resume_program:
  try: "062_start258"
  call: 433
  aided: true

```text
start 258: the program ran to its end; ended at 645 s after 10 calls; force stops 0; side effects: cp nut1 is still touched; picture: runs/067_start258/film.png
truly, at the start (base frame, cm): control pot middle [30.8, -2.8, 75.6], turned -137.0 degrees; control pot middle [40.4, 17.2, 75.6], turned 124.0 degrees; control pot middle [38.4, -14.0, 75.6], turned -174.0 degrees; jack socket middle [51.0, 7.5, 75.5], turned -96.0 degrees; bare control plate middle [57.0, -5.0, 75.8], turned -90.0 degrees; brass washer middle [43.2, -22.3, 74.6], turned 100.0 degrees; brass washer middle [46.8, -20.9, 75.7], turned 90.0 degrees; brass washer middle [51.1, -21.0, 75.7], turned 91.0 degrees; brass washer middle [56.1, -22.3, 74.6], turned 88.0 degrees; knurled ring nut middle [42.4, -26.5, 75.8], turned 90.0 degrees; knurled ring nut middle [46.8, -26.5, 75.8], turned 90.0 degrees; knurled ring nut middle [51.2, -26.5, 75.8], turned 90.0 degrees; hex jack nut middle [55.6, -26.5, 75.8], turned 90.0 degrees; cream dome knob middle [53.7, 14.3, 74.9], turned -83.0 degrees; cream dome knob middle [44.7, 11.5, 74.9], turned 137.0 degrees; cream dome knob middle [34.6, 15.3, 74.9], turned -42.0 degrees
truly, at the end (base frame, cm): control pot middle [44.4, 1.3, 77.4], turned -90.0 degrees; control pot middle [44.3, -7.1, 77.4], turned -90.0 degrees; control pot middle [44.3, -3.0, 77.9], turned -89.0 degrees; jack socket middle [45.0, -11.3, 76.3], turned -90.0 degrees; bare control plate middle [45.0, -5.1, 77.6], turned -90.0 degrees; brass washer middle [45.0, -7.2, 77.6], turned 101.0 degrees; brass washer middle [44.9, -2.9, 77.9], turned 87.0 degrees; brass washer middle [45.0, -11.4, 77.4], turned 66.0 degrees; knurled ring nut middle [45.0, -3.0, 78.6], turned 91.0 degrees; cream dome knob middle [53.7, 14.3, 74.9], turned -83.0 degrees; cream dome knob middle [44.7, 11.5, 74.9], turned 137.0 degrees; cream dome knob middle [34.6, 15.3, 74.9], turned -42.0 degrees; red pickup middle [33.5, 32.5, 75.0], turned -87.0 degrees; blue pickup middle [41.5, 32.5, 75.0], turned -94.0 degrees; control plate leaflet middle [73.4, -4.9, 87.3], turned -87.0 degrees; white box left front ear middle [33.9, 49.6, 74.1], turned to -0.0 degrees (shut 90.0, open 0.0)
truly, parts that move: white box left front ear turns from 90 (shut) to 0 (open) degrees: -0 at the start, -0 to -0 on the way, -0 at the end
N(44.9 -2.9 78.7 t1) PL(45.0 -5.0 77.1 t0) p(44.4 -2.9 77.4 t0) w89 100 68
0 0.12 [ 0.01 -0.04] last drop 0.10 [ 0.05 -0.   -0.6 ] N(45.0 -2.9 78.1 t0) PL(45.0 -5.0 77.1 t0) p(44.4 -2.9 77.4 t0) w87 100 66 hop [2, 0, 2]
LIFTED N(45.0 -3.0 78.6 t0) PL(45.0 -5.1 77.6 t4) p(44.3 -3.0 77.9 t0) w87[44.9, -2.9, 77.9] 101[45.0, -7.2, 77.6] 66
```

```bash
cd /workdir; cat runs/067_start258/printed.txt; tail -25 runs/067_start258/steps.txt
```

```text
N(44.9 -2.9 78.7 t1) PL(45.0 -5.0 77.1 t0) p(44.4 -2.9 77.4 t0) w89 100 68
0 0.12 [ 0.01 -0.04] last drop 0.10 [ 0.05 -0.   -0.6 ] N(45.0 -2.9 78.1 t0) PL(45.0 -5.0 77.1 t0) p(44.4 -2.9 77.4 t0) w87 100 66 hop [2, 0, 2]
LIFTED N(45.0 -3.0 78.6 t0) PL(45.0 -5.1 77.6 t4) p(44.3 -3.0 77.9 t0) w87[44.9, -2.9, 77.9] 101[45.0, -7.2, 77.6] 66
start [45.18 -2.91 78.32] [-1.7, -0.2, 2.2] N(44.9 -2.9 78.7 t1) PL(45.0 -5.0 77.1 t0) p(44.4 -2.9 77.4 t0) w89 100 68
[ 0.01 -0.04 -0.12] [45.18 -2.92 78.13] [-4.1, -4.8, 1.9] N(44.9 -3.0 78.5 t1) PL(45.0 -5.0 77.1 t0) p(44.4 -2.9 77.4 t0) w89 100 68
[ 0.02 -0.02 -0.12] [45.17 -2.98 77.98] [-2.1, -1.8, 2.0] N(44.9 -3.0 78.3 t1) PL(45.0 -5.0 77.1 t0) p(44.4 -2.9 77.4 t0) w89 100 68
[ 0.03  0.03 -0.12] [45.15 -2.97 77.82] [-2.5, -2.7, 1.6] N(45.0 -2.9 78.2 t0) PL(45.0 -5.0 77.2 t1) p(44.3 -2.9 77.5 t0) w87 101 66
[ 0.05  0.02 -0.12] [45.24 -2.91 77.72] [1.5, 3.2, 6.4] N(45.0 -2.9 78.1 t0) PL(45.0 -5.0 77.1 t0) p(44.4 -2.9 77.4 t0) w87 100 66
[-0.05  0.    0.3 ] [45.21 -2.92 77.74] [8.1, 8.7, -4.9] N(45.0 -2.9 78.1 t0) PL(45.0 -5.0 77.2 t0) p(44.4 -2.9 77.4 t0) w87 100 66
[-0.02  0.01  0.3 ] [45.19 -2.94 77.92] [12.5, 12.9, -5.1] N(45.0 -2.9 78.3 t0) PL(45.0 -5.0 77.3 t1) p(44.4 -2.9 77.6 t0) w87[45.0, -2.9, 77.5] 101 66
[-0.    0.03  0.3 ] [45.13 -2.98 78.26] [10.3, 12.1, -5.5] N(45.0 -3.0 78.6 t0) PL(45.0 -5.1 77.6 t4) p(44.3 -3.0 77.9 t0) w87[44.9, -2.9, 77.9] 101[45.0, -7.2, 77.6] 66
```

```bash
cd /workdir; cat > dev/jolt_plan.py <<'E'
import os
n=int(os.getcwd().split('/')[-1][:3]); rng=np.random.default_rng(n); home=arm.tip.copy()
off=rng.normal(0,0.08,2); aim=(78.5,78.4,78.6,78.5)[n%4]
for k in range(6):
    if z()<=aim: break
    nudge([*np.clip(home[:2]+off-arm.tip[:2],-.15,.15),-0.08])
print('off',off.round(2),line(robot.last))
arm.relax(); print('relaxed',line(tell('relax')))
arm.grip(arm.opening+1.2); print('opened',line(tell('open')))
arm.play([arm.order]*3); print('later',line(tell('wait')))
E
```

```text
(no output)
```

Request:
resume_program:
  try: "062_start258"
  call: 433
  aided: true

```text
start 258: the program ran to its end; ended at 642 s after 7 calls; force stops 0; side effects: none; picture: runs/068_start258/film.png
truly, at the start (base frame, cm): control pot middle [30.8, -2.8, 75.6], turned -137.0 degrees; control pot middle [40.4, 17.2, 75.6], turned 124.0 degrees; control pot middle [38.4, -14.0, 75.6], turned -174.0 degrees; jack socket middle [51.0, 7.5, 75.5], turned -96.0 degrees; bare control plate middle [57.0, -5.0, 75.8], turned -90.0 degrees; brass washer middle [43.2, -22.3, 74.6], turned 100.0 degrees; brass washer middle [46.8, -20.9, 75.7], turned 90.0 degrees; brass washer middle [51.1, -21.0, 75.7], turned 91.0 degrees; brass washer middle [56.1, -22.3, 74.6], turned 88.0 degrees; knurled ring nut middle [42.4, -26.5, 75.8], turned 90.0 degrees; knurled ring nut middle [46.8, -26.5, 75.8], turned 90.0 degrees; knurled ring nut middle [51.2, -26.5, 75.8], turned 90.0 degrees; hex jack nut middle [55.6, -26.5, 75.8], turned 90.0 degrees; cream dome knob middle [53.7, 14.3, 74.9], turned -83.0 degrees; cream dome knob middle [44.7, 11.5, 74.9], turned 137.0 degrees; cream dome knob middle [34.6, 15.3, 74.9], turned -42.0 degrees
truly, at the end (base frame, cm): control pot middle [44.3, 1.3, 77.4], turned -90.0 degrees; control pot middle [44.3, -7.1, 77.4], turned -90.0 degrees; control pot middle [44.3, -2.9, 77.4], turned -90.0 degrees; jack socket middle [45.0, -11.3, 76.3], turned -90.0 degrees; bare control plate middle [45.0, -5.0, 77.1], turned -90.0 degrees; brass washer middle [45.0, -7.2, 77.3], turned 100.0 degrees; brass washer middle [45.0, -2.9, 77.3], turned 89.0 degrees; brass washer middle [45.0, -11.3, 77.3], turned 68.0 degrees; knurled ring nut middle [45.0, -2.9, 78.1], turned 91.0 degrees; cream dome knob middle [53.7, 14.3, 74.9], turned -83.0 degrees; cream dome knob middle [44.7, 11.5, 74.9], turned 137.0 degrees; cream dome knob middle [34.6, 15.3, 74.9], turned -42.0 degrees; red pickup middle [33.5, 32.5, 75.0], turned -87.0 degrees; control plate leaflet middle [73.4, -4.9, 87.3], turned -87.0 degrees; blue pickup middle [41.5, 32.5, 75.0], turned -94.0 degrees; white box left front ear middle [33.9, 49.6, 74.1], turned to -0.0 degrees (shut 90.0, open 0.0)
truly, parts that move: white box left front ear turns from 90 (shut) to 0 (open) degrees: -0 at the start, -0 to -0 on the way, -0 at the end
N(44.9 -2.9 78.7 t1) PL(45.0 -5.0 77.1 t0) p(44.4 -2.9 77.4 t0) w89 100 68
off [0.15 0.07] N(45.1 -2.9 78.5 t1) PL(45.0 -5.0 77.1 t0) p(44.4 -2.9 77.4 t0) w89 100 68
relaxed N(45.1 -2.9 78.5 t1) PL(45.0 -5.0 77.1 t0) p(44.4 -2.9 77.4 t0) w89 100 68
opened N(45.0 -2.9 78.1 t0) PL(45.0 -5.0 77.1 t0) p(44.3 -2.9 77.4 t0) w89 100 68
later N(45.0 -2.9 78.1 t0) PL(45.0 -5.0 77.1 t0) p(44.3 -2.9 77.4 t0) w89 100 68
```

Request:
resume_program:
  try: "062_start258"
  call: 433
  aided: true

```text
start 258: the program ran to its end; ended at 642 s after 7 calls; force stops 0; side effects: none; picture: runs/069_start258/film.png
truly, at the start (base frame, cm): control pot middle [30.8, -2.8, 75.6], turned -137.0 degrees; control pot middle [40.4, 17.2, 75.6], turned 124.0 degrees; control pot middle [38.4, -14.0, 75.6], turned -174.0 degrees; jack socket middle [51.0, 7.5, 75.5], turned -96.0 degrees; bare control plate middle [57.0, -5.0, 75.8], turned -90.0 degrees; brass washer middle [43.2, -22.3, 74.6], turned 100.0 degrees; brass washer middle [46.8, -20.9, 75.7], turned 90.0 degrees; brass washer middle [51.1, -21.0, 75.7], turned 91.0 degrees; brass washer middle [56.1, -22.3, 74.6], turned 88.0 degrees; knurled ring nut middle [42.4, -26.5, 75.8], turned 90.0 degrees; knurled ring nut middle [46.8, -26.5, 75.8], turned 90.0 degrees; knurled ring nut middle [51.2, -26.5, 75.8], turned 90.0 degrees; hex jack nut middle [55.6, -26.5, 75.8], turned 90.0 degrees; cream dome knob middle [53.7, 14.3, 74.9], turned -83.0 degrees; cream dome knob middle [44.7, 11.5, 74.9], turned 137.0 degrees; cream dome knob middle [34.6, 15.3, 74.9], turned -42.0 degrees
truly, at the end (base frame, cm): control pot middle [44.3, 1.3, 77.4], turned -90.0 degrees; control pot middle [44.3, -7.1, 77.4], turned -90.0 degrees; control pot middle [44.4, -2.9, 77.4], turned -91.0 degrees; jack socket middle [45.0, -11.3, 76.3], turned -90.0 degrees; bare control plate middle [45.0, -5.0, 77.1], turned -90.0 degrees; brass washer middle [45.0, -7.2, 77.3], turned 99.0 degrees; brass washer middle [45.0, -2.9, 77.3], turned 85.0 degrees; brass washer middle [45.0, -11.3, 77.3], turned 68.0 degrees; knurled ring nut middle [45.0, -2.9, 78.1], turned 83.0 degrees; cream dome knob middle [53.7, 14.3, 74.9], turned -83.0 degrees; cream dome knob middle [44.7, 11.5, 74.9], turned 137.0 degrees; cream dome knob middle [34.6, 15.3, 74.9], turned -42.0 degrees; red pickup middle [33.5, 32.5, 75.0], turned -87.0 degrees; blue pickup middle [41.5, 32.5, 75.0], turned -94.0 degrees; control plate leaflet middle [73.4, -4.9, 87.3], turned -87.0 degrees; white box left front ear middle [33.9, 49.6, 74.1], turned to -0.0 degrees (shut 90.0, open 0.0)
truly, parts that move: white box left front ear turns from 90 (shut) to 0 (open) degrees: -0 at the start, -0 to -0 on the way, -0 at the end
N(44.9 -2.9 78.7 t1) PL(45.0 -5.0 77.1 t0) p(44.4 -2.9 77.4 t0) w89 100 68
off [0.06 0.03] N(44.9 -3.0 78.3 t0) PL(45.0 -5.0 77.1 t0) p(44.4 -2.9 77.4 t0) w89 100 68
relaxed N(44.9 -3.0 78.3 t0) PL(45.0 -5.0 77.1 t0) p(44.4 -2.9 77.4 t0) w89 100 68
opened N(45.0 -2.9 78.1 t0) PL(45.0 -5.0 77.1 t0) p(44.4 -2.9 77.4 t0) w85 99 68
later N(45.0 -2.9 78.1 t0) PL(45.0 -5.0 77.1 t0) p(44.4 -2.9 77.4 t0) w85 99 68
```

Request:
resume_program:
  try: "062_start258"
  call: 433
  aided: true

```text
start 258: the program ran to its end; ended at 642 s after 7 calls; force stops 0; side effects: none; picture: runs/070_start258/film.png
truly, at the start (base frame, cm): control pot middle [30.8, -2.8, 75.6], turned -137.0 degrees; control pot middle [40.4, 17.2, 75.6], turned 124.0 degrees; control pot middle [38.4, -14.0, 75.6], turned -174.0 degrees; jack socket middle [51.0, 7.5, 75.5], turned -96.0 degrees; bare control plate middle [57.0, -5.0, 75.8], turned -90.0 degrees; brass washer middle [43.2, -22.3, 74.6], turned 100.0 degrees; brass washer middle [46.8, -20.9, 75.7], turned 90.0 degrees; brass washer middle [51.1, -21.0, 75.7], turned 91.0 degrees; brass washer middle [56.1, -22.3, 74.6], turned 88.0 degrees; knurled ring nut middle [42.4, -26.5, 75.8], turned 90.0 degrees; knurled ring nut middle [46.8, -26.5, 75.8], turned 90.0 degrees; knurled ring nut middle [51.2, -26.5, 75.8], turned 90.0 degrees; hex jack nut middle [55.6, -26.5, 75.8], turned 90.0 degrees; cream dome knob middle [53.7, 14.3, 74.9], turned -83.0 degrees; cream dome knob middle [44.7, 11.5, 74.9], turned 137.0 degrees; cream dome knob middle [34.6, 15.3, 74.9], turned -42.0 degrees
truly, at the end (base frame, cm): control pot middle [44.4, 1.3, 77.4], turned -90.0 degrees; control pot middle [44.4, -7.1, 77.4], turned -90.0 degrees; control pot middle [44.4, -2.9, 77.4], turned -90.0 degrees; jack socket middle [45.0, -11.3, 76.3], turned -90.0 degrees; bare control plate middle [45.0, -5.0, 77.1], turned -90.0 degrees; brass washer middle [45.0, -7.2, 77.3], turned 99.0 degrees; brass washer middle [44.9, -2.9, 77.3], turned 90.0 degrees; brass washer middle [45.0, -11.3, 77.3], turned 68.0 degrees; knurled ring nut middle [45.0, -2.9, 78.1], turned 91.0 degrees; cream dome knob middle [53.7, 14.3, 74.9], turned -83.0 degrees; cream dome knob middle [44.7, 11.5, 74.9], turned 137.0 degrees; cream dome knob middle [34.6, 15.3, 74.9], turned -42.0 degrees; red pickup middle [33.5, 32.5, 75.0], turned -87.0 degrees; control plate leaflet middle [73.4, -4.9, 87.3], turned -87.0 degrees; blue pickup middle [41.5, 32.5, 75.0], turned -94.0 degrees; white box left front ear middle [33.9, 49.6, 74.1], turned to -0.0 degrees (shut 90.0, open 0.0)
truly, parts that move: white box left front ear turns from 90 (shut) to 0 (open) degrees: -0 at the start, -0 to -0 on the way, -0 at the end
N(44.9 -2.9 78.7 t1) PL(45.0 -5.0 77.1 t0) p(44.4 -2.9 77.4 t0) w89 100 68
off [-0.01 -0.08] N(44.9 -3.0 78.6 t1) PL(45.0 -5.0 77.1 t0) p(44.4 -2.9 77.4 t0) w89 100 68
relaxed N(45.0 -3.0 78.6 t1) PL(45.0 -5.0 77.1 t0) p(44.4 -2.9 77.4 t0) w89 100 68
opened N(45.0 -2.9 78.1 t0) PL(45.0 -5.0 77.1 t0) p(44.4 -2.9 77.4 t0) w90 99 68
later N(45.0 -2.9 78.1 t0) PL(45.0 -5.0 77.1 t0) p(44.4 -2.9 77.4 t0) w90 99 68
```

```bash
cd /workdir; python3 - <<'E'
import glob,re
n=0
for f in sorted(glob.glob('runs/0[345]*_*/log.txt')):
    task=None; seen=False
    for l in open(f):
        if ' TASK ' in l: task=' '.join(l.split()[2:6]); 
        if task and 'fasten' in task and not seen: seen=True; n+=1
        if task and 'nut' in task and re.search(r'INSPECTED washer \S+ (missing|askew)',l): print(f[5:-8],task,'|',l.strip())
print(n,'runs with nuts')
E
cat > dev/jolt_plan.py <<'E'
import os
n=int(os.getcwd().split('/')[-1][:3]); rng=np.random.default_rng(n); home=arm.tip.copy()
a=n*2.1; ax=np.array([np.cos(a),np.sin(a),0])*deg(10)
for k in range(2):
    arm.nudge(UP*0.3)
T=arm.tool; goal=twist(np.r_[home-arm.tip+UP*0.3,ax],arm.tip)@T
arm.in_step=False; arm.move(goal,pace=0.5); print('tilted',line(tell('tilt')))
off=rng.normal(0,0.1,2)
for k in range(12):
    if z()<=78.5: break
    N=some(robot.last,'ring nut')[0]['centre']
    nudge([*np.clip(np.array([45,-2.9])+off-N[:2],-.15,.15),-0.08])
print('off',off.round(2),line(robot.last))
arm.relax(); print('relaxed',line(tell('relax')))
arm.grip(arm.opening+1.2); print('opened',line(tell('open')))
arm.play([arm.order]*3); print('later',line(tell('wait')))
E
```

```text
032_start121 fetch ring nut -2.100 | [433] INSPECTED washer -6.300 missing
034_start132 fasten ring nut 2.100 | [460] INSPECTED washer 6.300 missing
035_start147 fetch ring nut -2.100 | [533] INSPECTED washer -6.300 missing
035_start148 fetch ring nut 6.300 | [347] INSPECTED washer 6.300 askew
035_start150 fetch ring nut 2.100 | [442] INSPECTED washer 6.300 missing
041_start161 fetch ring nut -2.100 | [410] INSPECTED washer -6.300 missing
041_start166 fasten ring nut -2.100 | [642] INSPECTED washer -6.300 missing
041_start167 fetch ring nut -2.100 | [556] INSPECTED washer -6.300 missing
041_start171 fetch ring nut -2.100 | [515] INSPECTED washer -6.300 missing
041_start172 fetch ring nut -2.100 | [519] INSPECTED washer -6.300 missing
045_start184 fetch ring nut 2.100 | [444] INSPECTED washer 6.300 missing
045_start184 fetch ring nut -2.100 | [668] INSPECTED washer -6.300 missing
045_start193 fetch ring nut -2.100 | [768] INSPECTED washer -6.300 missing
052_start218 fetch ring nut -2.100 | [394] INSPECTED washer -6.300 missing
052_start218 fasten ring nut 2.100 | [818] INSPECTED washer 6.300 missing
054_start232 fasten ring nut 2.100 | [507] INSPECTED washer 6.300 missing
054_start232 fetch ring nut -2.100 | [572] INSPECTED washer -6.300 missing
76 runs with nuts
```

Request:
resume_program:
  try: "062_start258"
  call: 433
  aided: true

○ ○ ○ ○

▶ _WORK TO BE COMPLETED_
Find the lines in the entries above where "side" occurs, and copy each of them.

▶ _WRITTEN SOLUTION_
start 258: the program ran to its end; ended at 645 s after 10 calls; force stops 0; side effects: cp nut1 is still touched; picture: runs/067_start258/film.png
start 258: the program ran to its end; ended at 642 s after 7 calls; force stops 0; side effects: none; picture: runs/068_start258/film.png
start 258: the program ran to its end; ended at 642 s after 7 calls; force stops 0; side effects: none; picture: runs/069_start258/film.png
start 258: the program ran to its end; ended at 642 s after 7 calls; force stops 0; side effects: none; picture: runs/070_start258/film.png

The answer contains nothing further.